日前,在浏覽本縣金石碑刻專家王仁君先生的公衆号文章時,赫然發現了有關進士李晖的一張拓片,正是文曲星轉世的他特意從四川廣元任上寫給南因高玉璠家族的碑記。真是應了那句話,“踏破鐵鞋無覓處,得來全不費工夫”。在這裡感謝為古碑拓片的王仁君、吳朝賓兩位老師。

據說他們在野外蚊蟲叮咬中完成那次拓片後不久,準備冒着酷暑再做拓片時,重返現場卻發現那通乾隆年間的古碑已經不翼而飛了。憤怒歎息之餘,二人不禁感慨,任何古代遺存的實物,和現代人其實都有個緣分。和這些文物有一面之緣已屬幸運,能夠日日相見,乃至撫摸把玩,更是緣定三生、可遇而不可求的事情。

回想大多數本縣地面以上的古代遺存,都随着社會動蕩時的偷墳掘墓,改朝換代時的戰争炮火,土地使用時的愚昧無知,崽賣爺田時的急功近利而蕩然無存。地面以下的文物,或許還有零星的幸存,能夠看到多少,就看緣分了。

現在咱們看看清朝乾隆年間的進士李晖,到底都寫了點啥,并簡單做一點注解:

恭惟

(無具體意思。在古代文人撰寫特殊文章時,以此作為誠懇态度、良好祈願的發起詞。)

太學生高親䑓(tai)諱玉璠字瑤池捐施社學誌

國子監的太學生,我家親戚、令人尊敬的高先生諱玉璠字瑤池捐款施地興辦鄉義學紀錄

蓋聞家有塾,黨有庠,是以養育人材,厚風俗也。南因原屬巨鎮,其間崚嶷□□,可以上達者,世不乏人,特以無力延師,多緻廢棄。餘親翁瑤池先生仗義踈财,建學施地,敦請舉人趙先生設铎,多有成就焉。越及數年,忽以疾辭,而親翁亦逝。後因社學參差,縣邑侯王公移置在城,請餘惠教邑士。居二年,而餘又宦遊矣。
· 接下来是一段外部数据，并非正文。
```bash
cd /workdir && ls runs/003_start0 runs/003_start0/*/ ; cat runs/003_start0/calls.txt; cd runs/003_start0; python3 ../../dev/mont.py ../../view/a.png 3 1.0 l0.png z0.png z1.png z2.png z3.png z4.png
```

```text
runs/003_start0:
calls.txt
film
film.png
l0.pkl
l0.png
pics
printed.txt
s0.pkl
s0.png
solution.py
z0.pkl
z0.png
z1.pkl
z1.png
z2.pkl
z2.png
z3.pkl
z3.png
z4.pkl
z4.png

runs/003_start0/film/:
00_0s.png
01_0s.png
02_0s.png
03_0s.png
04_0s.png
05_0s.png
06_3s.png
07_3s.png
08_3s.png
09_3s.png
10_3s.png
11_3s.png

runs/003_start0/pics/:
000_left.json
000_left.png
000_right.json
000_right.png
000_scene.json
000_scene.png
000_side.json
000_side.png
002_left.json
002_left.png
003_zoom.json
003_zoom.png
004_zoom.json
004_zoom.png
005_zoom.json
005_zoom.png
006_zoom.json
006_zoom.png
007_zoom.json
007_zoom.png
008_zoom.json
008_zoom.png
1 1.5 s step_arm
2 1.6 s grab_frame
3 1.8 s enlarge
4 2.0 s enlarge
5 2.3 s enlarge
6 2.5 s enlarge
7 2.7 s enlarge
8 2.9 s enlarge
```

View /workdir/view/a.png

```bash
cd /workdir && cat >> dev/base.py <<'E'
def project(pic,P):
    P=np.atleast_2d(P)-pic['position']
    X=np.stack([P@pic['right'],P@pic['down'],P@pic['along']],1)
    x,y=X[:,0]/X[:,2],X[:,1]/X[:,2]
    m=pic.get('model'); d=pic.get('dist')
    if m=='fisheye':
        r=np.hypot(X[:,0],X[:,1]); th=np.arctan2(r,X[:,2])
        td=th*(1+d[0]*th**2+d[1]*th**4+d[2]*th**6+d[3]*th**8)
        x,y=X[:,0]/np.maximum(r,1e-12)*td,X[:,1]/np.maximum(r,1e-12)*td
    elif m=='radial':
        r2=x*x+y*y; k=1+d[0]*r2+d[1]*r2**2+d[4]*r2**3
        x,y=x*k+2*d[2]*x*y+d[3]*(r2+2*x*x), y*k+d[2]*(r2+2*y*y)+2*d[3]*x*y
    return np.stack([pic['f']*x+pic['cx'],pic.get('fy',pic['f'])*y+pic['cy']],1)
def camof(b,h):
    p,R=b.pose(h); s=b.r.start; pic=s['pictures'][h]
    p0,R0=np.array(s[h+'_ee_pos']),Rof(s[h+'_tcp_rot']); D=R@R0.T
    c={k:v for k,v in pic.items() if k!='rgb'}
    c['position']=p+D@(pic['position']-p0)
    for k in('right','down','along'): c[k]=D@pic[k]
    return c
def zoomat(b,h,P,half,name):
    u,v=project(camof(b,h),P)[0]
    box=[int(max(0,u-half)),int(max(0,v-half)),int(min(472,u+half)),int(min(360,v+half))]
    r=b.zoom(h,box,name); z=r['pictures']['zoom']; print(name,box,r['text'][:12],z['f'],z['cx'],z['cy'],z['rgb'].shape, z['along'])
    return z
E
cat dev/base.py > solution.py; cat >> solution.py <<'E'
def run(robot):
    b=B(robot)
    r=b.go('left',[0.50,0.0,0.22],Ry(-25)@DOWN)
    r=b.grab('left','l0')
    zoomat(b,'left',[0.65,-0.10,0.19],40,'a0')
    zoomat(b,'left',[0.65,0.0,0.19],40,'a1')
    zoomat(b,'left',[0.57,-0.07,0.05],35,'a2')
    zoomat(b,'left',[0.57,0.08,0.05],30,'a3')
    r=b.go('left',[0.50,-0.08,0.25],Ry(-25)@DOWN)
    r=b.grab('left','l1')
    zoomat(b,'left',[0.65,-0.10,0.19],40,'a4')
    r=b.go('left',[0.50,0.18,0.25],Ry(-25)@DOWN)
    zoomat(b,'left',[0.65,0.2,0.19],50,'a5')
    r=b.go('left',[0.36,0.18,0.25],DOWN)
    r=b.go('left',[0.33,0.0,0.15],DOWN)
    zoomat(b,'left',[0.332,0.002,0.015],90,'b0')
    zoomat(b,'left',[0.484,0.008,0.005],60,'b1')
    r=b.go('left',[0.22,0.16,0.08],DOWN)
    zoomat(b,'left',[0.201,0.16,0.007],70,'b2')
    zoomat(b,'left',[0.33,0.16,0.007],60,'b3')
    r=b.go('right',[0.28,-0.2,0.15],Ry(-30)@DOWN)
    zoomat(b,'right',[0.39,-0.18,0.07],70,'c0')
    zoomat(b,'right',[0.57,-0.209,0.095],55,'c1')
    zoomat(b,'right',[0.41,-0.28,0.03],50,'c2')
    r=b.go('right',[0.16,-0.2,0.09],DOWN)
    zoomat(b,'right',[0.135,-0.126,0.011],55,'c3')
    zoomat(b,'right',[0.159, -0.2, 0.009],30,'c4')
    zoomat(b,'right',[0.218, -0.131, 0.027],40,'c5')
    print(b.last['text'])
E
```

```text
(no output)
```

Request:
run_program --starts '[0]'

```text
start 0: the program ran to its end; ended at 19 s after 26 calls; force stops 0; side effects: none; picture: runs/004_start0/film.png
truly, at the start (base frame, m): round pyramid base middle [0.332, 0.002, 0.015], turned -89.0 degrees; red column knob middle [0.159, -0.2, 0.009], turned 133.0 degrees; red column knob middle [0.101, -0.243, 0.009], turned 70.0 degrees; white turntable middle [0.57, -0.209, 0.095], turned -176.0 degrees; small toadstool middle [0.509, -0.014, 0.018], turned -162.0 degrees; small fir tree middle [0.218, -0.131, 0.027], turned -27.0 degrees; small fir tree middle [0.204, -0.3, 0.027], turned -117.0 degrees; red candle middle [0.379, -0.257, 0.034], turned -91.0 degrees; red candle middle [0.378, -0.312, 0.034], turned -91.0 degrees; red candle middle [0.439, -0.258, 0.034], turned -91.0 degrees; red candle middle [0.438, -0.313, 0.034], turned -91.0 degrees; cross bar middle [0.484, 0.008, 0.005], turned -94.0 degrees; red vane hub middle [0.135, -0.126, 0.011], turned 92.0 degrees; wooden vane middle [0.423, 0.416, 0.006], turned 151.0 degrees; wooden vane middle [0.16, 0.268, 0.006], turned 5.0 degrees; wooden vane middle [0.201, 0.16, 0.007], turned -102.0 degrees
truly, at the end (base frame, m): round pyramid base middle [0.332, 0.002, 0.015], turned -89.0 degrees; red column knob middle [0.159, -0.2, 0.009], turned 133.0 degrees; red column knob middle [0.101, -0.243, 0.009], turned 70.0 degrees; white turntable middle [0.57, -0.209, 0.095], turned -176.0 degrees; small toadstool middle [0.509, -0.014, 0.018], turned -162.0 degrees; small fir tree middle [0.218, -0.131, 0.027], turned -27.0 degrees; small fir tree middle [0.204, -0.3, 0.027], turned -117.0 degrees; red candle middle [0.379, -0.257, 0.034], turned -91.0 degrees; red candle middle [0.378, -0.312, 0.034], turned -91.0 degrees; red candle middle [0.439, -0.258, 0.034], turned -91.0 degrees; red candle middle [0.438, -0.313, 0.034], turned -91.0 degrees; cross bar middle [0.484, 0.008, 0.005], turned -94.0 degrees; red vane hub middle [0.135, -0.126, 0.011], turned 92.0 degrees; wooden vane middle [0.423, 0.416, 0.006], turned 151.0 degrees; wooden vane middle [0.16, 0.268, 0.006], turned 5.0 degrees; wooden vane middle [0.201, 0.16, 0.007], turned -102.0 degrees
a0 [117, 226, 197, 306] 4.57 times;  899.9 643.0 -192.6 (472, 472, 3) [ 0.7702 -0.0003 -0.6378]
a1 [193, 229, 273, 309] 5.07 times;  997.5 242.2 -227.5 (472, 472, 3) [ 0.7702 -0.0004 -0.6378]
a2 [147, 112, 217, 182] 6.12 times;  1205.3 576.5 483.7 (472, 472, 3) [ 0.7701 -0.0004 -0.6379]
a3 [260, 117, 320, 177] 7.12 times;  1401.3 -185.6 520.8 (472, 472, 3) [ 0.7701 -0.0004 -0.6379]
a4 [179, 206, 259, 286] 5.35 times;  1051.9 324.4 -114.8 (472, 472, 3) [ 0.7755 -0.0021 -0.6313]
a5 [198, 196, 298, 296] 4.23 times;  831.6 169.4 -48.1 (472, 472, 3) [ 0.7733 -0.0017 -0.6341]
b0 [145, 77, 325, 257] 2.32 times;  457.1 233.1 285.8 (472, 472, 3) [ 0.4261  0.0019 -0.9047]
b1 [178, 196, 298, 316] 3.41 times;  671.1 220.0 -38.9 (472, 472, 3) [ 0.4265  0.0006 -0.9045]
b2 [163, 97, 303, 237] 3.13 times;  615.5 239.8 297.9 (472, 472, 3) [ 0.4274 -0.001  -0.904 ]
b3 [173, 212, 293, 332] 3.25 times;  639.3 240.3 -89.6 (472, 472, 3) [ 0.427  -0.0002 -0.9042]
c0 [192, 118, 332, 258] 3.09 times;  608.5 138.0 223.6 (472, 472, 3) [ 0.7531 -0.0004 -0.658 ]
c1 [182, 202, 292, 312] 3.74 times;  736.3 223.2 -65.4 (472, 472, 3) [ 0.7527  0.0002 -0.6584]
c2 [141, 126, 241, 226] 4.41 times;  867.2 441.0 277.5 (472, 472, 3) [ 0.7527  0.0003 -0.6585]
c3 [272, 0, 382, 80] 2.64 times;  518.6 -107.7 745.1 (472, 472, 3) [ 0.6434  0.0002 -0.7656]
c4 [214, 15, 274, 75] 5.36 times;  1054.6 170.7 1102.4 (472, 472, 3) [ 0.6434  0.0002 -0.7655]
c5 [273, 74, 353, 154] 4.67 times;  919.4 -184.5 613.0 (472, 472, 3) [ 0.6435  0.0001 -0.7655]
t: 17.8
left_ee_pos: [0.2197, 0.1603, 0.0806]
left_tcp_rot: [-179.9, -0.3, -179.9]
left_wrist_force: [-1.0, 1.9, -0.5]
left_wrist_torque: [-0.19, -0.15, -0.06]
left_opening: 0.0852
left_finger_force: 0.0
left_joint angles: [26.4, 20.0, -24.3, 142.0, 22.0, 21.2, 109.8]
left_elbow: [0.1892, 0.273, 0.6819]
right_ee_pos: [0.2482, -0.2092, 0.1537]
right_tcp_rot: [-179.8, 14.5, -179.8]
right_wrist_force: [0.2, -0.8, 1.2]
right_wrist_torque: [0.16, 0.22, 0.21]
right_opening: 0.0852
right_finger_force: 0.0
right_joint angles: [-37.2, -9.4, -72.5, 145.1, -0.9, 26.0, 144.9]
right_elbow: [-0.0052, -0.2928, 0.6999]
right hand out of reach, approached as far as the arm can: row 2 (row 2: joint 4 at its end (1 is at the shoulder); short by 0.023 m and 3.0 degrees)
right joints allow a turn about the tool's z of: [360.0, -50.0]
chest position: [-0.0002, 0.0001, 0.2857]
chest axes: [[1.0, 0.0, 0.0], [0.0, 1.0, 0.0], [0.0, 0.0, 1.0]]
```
聽人們常說家裡擁有私塾,鄉黨辦有學校,是用來培養教育人才、敦厚風氣習俗的場所。南因本來就是縣裡的大集鎮,這裡人才濟濟,可以向上發展的,哪個朝代也不乏其人。特别是那些沒有經濟能力來聘請老師的,導緻很多學業荒廢而放棄。我親家的父親瑤池先生,仗義疏财,建義學并捐贈學田,聘請本縣舉人趙先生(趙繩獻,乾隆丙辰中舉)擔任宣布教令的校長,成就了很多人的功名。過了幾年,趙先生忽然因病辭職,而這時親家翁高先生也仙逝了。後來因為鄉村的義學條件參差不齊,縣令王人雄大人把在義學上課的學子統一集中到縣城,我因在鄉丁憂的,他聘請我給本縣學子講課。二年屆滿之後,我又到外面任職去了。

七月書聞雲峰諸親家,克繼前志,複請歸鄉。敦請廪膳生員高親家,惠教秀士,肇興萬室菁莪(jīng é,《詩·小雅》篇名),快睹千門桃李,斯誠一時尚義之舉,亦千載被德事也。阖鄉慕其慷慨,鹹欲樹匾立碑,以揚厥德,而囑餘為志。餘前舌耕社學,又慕餘親翁瑤老先生之德,爰具道其始末雲。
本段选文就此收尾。